Selain 15 rumah adat, bangunan adat lainnya yang direvitalisasi adalah 8 Berugak (bale-bale) dan 6 Sambi Geleng (lumbung). Total dana untuk revitalisasi bangunan adat ini Rp 426,1 juta. Pengerjaannya dilakukan secara gotong royong oleh masyarakat. Berarsitektur tradisional, bahan bangunan rumah dan sarana lainnya berupa kayu, ilalang, bambu, dan bahan lokal yang ramah lingkungan.
Direktur Pembinaan Kepercayaan Terhadap Tuhan Yang Maha Esa dan Tradisi Kementerian Pendidikan dan Kebudayaan Sri Hartini meresmikan bangunan adat yang telah direvitalisasi tersebut pada Kamis (18/12/2014). Acara itu dihadiri pula oleh Bupati Lombok Utara Djohan Sjamsu.
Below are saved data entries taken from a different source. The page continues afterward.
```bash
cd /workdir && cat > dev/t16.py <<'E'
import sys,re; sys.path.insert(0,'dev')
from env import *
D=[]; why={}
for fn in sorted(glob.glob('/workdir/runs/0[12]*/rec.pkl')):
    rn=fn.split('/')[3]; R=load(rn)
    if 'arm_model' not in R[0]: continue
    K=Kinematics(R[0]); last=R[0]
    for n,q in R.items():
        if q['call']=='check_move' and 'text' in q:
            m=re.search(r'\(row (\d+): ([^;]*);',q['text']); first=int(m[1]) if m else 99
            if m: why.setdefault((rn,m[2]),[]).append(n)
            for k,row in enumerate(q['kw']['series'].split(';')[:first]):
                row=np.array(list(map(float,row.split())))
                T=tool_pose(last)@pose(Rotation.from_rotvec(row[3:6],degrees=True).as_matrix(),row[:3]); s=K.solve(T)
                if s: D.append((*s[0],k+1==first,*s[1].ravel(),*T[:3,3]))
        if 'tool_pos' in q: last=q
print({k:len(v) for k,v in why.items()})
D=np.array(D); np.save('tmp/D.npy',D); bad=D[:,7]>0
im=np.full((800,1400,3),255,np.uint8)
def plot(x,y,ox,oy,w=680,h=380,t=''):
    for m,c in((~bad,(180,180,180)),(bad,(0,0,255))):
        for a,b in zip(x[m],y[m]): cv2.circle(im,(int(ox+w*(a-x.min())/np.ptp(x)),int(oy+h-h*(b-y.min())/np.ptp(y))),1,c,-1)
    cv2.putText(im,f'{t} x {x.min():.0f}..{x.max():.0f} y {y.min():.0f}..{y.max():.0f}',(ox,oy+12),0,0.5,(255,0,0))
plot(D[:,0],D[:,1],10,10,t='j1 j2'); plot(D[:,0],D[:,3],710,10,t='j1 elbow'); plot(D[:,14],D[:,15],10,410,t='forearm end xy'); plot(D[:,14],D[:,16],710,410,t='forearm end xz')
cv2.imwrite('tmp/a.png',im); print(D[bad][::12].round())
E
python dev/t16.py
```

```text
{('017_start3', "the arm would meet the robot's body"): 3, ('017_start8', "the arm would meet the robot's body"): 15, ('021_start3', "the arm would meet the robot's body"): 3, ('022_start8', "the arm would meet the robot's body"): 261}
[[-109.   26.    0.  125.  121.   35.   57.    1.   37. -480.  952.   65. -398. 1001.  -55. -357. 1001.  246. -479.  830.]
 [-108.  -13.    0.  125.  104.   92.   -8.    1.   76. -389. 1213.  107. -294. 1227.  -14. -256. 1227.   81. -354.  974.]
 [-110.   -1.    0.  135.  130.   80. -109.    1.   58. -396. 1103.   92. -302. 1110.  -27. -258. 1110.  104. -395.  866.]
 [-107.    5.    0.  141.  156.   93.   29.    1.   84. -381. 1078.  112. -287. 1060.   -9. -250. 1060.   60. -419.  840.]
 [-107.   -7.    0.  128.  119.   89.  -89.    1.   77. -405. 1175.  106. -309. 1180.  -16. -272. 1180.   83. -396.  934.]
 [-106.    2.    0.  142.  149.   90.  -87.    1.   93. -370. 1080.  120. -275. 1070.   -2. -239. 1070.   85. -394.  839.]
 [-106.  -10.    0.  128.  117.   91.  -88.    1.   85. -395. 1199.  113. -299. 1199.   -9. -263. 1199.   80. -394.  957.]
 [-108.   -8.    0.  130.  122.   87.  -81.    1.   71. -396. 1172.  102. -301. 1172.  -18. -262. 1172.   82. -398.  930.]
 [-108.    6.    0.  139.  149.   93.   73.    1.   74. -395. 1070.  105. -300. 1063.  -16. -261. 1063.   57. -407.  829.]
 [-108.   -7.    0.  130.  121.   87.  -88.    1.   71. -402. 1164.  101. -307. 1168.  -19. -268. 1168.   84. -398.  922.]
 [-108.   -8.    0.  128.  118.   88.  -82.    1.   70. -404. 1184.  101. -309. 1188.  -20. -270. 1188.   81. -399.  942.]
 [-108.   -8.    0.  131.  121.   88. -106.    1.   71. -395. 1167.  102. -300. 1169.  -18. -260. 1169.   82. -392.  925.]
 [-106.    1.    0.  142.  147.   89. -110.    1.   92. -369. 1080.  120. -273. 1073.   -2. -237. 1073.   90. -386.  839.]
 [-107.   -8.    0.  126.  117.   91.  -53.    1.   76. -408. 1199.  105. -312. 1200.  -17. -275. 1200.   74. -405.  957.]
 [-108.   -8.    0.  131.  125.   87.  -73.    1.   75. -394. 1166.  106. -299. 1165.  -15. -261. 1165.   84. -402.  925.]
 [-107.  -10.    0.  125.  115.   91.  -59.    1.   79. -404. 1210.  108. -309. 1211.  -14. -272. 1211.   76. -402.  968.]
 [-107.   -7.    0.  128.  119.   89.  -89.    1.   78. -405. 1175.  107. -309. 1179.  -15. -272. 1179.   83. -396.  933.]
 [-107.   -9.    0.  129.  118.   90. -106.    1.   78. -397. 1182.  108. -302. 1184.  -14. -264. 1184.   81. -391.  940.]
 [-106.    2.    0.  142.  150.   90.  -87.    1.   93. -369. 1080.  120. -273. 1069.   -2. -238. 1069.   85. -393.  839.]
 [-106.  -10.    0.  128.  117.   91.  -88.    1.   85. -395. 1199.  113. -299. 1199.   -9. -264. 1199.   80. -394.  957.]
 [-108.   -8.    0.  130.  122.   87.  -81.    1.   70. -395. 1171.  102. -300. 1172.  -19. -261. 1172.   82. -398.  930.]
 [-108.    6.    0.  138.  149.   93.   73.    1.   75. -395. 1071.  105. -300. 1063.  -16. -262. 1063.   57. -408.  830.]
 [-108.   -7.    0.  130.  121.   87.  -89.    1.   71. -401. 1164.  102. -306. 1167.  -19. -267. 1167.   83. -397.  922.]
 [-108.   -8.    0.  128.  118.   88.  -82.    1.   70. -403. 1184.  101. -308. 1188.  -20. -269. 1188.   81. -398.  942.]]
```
Sri Hartini mengatakan, tujuan revitalisasi rumah adat tersebut antara lain untuk menghidupkan rasa bangga akan kebudayaan sendiri di tengah gencarnya arus kebudayaan asing. Pada 2013, ada 9 desa adat yang telah direvitalisasi, tahun 2014 sebanyak 15 desa adat di Jawa Barat, Bali, NTB, Nusa Tenggara Timur, dan Kalimantan.
”Belum semua rumah selesai dikerjakan karena menurut tradisi kami di sini dalam bulan Muharam dan Safar pantang dikerjakan, tetapi baru boleh dikerjakan pada bulan Maulid (Rabiulawal),” kata Rianom, tokoh adat Bayan.
Djohan Sjamsu menyambut baik upaya revitalisasi desa adat tersebut. Hal itu bisa dijadikan benteng pertahanan adat dan budaya di NTB untuk menekan masuknya pengaruh asing sejalan dengan kemajuan teknologi. (RUL)
Simak breaking news dan berita pilihan kami langsung di ponselmu. Pilih saluran andalanmu akses berita Kompas.com WhatsApp Channel : https://www.whatsapp.com/channel/0029VaFPbedBPzjZrk13HO3D. Pastikan kamu sudah install aplikasi WhatsApp ya.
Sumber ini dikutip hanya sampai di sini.